For two weeks and in real-life conditions, Flavia Sanches and Arthur Haimovici (not Lionel, who was too lazy) tested the standing desk made by Pupitre, a start-up.
Why a standing desk?
“Sitting is the new cancer,” said Tim Cook, the head of Apple, announcing that all employees at the new headquarters would have a standing desk. Research shows that sitting for too long affects life expectancy and the risk of diseases, especially cardiovascular ones. Working standing up is one solution to reduce the dangers of physical inactivity.
But why cardboard?
As a material, cardboard is light, hardy, and above all, cheap!
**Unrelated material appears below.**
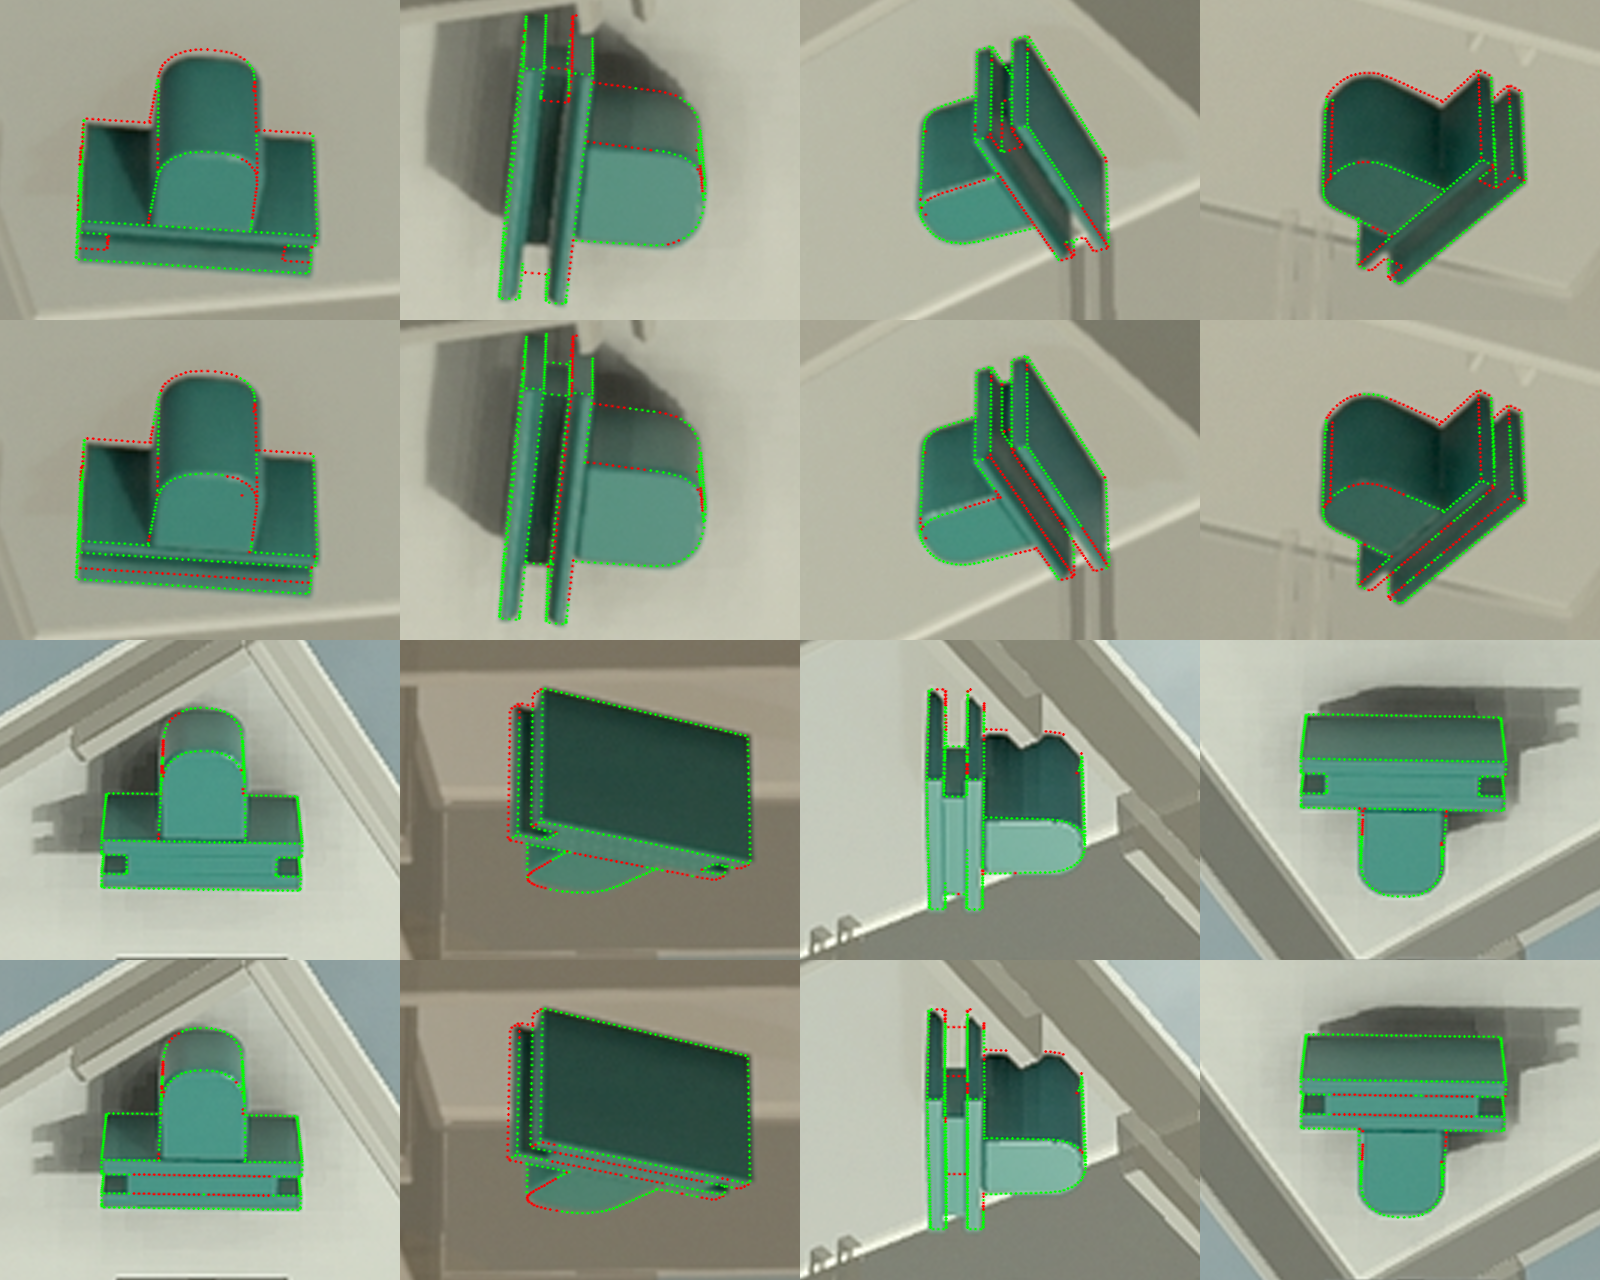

This allows Pupitre to sell their standing desk (which sits on top of your current desk) for a very reasonable €29 (with a discount when you order 6 units or more), and makes delivery easier. The investment is much less than for a “real” sit-stand desk, which costs several hundred euros.
Is it easy to set up?
The desk arrives folded, but almost ready for use. And there is no IKEA-like assembly required: you just slot the pieces together before placing it on your desk. Then you just have to put your laptop or monitor and keyboard on it, and you’re done… or almost! Because obviously, such a straightforward piece of furniture does not have adjustable settings. So unless by miraculous coincidence it just happens to be at the right height, you will need to raise your screen, or your keyboard. We put a phone book under the keyboard and a small stack of books to raise the level of the mouse. And it works. Although, from an aesthetic point of view, the result may be open to debate.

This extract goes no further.